Drawing Sounds in DSP Action

Parameters to customize the generative graphics are available in the ‘Control’ section of the sounds. They usually include parameters to adjust the position, size and orientation of shapes or lines. Most of the time, there will also be a Graphics Seed parameter to try different graphic configurations based on the same settings.
Similarly to the synthesis parameters, the graphics parameters can be assigned a random range to generate variations automatically when rendering multiple files.

There are different types of trigger lines used in DSP Action. Single or parallel trigger lines are used extensively in the sound generators of the Hit category, for example. A single line can be triggered once or several times depending on the type of sound. Sometimes, the speed at which the line is crossed will also affect the sound.

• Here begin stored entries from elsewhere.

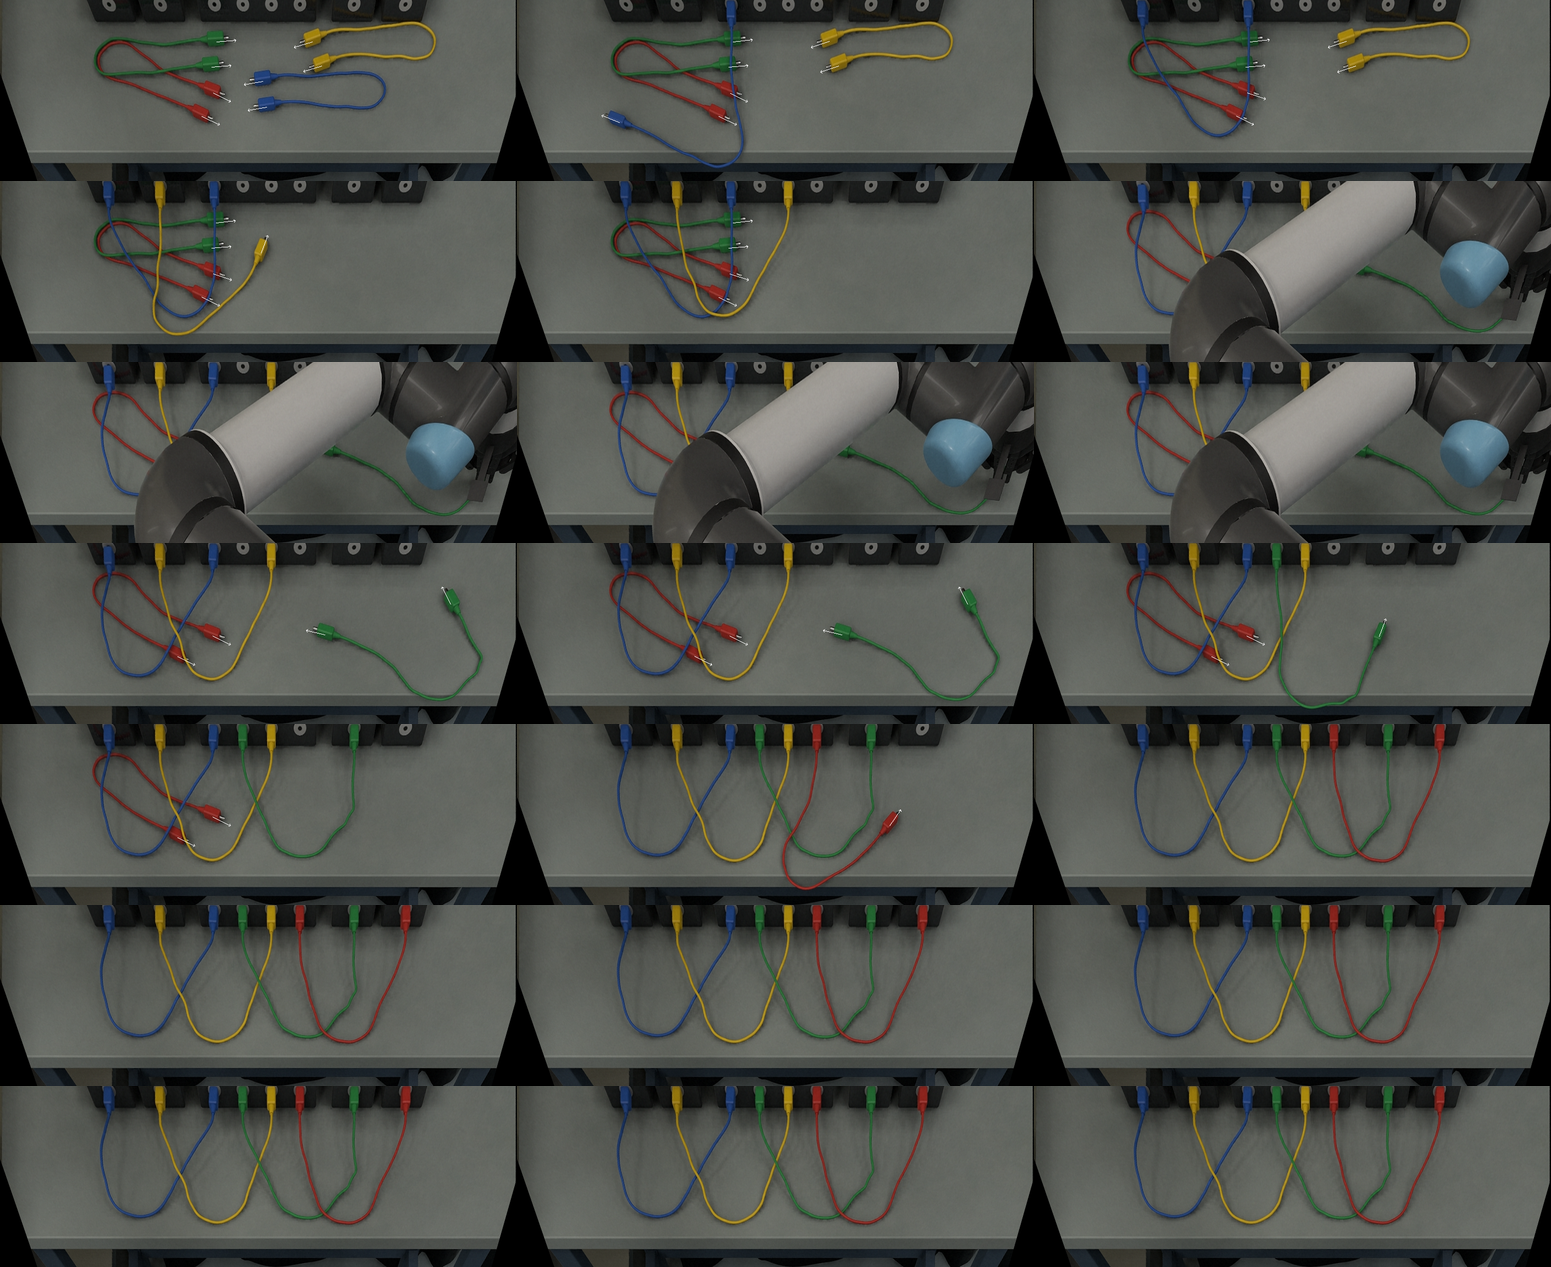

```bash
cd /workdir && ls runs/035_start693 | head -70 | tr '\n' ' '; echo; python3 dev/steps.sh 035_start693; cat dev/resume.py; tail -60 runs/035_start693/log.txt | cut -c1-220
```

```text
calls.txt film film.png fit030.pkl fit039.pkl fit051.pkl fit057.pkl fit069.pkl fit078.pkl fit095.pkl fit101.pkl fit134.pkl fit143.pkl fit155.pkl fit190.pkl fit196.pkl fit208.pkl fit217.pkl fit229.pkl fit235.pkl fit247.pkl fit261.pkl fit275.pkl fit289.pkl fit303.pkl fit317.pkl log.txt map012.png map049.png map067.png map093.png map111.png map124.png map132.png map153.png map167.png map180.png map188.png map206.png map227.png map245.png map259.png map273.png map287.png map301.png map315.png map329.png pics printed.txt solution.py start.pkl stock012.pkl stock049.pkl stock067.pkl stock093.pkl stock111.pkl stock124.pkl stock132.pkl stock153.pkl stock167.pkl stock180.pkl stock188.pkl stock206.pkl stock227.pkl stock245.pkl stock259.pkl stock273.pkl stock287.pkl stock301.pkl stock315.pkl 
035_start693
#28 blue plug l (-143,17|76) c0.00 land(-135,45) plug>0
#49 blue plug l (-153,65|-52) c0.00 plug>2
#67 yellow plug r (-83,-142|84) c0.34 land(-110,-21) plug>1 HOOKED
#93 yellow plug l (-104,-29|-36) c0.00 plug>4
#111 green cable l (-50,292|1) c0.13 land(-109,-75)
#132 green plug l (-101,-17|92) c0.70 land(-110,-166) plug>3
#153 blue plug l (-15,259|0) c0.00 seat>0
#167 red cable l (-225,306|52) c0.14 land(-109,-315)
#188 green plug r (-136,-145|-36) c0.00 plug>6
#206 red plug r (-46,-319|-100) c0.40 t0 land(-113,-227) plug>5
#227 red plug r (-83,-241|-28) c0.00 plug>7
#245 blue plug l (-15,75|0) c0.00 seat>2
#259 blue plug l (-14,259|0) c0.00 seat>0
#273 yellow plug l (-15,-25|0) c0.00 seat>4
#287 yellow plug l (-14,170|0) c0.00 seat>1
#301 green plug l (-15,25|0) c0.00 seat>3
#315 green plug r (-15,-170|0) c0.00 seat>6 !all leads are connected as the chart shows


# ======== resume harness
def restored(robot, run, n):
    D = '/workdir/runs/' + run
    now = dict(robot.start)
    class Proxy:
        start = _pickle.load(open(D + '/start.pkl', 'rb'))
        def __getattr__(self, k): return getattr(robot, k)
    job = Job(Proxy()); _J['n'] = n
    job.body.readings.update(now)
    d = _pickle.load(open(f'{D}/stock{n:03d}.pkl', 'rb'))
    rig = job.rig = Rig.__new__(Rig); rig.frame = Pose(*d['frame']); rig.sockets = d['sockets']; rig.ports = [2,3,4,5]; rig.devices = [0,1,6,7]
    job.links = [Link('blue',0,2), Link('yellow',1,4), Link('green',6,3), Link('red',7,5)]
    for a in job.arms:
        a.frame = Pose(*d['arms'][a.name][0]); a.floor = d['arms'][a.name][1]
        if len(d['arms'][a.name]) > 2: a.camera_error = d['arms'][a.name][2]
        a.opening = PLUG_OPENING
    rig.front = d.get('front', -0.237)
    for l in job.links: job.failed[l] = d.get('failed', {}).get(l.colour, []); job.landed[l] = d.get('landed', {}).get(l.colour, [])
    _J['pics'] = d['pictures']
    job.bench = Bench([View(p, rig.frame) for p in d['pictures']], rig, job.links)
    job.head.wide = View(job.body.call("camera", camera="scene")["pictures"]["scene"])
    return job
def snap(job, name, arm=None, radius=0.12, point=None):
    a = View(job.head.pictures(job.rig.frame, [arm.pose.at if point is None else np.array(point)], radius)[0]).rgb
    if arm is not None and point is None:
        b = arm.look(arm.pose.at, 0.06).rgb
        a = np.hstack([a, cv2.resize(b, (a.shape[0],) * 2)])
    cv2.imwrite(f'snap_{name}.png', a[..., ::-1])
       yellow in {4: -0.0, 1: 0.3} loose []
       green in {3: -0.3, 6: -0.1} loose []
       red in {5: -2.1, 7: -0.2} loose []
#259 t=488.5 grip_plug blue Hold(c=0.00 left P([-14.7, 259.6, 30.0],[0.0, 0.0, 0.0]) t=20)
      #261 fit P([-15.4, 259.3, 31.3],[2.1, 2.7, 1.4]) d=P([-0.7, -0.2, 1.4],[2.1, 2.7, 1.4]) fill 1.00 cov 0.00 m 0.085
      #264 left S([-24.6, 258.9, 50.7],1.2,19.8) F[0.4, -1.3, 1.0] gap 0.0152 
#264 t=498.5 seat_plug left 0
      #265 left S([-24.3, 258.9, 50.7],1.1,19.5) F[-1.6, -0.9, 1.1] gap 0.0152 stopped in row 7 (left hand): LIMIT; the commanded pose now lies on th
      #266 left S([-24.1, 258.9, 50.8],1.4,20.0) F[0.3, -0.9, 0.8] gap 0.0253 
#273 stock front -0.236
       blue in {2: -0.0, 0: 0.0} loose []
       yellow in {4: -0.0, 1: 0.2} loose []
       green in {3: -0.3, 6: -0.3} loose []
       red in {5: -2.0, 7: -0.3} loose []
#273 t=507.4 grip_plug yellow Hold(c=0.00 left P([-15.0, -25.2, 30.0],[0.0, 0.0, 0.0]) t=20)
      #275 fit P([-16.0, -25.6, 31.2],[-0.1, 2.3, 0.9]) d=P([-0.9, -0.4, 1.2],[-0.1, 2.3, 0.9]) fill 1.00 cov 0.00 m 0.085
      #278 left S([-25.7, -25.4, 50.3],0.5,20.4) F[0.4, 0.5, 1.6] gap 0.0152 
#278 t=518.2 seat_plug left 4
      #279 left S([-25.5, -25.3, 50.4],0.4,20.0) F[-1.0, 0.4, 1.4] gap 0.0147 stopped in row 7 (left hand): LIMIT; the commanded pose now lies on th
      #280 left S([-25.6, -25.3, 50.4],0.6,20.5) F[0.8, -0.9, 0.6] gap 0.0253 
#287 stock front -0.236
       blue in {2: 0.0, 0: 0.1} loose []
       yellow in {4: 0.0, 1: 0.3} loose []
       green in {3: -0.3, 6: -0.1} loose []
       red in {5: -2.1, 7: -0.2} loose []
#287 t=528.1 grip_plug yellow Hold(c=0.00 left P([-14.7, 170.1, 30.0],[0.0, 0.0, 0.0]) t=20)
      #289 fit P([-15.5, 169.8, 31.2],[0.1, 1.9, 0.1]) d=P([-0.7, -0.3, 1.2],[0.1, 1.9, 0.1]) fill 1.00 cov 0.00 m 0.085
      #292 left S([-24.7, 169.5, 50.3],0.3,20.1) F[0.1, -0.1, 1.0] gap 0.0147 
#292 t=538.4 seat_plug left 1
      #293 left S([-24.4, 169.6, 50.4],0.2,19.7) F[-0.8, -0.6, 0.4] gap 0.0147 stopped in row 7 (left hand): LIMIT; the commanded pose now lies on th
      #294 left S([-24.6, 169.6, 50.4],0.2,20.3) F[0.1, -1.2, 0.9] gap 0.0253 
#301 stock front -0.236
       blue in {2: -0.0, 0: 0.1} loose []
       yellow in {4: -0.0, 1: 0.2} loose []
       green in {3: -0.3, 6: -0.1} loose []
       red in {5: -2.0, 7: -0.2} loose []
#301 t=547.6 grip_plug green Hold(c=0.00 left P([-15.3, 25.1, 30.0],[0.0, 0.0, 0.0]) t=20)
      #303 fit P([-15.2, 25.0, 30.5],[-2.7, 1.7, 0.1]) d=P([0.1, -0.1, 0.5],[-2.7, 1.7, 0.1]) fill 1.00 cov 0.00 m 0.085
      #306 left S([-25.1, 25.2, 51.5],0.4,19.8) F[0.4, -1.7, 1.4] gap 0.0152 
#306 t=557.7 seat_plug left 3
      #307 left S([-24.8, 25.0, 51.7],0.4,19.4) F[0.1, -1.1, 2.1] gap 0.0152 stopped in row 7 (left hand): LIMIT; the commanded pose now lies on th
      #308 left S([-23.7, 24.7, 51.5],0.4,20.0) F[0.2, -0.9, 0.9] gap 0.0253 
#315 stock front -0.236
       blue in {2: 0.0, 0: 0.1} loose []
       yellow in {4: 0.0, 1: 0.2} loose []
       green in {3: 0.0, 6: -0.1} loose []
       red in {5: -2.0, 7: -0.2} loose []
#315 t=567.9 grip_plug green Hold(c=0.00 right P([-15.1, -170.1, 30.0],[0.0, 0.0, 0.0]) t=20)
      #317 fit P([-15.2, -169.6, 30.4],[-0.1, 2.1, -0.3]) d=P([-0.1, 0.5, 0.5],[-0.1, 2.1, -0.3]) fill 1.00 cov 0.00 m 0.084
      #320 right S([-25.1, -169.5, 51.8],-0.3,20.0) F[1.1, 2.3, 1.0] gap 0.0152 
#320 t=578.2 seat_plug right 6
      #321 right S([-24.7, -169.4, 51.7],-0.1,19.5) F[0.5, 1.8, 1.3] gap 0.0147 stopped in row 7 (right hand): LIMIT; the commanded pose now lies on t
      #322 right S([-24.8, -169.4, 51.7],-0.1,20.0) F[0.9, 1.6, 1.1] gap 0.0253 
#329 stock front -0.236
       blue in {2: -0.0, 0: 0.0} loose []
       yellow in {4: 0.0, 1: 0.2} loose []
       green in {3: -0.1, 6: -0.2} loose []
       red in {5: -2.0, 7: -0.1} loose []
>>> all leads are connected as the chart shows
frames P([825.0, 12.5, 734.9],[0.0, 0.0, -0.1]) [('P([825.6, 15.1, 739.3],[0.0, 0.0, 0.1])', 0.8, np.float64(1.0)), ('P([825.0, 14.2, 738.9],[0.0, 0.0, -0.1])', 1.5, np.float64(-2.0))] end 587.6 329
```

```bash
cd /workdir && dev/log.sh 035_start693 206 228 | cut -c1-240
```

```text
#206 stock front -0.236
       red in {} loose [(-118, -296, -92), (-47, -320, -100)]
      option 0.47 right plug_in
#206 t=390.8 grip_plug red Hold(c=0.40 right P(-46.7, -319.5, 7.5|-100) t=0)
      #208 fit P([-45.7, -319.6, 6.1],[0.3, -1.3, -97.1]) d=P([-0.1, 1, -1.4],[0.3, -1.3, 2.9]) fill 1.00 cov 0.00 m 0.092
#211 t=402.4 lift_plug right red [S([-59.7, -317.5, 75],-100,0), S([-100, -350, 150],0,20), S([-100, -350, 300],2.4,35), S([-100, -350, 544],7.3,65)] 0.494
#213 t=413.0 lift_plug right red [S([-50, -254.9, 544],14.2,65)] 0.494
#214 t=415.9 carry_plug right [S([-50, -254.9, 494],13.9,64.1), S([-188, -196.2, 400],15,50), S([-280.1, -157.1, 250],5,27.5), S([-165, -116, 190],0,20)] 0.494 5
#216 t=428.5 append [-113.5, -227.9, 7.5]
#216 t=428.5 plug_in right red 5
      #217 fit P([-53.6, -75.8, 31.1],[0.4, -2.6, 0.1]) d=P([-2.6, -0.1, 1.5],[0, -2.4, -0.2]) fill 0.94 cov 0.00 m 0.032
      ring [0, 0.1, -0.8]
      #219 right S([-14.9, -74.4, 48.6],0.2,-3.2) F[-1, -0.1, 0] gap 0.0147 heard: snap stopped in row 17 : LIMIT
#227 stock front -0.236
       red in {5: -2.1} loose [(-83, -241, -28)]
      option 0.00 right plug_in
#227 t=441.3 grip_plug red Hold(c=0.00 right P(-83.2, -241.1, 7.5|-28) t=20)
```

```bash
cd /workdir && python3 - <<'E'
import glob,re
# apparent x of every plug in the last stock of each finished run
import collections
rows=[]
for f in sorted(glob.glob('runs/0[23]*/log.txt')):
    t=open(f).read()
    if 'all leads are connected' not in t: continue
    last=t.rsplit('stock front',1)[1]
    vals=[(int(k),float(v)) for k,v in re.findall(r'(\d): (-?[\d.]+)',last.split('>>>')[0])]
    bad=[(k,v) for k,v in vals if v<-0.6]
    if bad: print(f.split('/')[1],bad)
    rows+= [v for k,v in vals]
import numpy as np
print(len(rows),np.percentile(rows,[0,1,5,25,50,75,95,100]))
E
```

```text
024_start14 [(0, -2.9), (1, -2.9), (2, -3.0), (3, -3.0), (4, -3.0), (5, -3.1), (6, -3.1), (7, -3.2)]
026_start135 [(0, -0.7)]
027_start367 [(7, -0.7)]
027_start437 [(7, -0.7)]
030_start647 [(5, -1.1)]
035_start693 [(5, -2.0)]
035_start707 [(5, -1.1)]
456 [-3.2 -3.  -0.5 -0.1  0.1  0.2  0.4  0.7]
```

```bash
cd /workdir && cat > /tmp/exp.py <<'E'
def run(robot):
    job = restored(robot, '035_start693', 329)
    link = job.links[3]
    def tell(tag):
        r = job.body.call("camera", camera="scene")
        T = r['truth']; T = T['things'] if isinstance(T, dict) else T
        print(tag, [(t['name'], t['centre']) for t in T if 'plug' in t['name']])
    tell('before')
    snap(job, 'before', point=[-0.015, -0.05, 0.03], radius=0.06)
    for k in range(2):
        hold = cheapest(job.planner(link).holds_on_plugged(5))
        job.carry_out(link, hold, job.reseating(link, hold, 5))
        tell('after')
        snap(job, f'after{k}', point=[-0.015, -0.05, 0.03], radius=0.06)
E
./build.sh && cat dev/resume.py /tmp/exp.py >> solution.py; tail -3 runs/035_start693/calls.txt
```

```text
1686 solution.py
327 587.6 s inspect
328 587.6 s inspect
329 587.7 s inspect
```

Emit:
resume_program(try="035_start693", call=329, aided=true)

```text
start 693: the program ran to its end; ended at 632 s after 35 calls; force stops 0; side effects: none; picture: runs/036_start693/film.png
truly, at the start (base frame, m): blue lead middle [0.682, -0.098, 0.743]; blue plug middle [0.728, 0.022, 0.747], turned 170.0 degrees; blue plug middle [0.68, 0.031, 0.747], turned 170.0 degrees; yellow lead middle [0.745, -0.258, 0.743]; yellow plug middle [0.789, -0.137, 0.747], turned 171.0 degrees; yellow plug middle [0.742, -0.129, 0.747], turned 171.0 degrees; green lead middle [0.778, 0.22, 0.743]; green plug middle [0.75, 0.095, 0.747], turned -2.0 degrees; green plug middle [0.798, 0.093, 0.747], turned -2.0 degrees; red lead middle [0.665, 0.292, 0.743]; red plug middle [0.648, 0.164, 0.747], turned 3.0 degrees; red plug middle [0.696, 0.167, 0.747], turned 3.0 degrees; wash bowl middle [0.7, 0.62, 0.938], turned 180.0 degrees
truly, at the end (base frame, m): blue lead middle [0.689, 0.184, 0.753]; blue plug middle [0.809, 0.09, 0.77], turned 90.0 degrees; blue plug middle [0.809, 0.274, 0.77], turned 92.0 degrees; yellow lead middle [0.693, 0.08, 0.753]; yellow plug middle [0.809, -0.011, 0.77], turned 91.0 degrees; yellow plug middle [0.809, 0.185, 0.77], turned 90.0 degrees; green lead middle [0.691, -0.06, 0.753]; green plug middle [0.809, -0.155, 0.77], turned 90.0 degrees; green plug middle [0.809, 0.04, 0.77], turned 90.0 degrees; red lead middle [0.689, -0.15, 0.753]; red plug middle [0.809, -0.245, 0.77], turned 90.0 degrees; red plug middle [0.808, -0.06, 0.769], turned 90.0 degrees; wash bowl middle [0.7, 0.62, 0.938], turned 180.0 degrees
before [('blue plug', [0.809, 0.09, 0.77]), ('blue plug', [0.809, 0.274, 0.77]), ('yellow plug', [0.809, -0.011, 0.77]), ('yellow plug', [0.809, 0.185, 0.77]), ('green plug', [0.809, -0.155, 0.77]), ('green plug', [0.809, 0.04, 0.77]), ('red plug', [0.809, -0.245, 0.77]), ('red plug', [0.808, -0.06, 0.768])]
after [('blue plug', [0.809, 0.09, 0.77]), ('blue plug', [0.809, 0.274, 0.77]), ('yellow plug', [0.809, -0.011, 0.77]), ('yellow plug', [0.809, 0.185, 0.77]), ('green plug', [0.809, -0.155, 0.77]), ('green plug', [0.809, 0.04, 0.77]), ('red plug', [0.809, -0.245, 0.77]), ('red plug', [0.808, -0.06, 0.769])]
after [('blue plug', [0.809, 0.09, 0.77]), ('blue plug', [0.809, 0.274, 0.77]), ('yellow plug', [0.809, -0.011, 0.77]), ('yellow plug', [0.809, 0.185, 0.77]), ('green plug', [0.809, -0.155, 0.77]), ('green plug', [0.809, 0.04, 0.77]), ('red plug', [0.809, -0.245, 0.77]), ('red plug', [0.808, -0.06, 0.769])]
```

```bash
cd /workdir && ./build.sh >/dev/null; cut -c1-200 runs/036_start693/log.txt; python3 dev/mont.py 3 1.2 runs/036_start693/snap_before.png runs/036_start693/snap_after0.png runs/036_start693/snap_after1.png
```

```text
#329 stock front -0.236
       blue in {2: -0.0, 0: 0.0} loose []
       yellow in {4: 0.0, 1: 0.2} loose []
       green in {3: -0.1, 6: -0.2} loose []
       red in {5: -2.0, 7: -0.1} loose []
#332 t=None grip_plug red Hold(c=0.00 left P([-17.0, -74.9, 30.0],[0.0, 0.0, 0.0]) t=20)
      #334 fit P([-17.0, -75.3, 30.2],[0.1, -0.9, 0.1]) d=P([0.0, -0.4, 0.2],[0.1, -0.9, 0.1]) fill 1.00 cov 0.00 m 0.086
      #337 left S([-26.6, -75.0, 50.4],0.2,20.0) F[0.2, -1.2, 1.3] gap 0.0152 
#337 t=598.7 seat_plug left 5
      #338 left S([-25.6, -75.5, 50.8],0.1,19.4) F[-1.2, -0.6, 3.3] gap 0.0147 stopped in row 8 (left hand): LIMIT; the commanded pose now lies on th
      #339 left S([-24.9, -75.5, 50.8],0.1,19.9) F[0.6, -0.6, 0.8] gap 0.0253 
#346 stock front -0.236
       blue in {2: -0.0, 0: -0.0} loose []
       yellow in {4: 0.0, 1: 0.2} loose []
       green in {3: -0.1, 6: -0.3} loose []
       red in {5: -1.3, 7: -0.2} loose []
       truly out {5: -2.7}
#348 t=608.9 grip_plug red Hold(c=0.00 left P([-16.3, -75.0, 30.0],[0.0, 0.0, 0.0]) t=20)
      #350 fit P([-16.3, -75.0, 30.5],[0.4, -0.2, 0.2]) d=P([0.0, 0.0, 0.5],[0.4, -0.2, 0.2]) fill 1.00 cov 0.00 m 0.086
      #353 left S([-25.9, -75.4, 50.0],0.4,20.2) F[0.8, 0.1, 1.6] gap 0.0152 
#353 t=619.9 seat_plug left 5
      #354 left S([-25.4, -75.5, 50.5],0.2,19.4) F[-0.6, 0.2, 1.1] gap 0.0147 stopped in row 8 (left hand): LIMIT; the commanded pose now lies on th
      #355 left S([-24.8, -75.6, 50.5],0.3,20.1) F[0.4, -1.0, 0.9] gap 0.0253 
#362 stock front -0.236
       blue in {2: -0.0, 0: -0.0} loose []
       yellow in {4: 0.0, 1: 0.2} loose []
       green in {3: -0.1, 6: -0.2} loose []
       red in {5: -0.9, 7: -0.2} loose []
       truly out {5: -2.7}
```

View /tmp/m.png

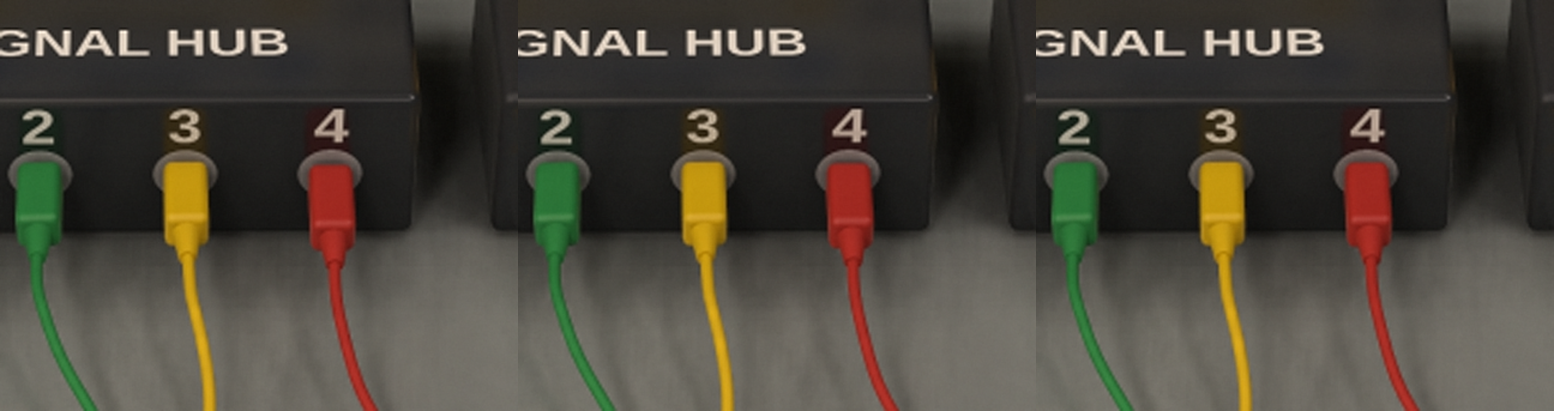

In the case of parallel lines, their number, orientation and thickness can also often be adjusted to generate different sounds.

Sometimes, the lines may also be arranged in specific patterns. This allows for a more intuitive control of certain types of sounds. This is for example the case with the Fight or Countdown sound generators.

Finally, a large number of trigger lines at various angles can also be displayed, as in the case of the Break-Glass or Transform-Electricity synthesizers. The angle randomization and line thickness can be chosen. Crossing thicker lines can trigger louder sounds for example.

The Granular Shapes algorithm displays a large number of small shapes, a bit like particles or grains. The size, density and dispersion of the shapes can be adjusted. Many sound generators from the Break category use this algorithm to simulate the sounds of debris. The sounds triggered may depend on the position and size of the shapes.

The circle packing algorithm displays a large number of non-intersecting circles, which are all triggers. The density and size of these circles can be adjusted. It is particularly well adapted to the synthesis of granular sounds, but can also be used for more aggressive sounds, for example to trigger explosions of various forces.

This algorithm displays triangles that can be subdivided up to a specific number of times. The density of the triangles and their subdivision probability can be chosen. This is well suited to simulate random-like triggering when drawing, as in the Transform-Glitches generator.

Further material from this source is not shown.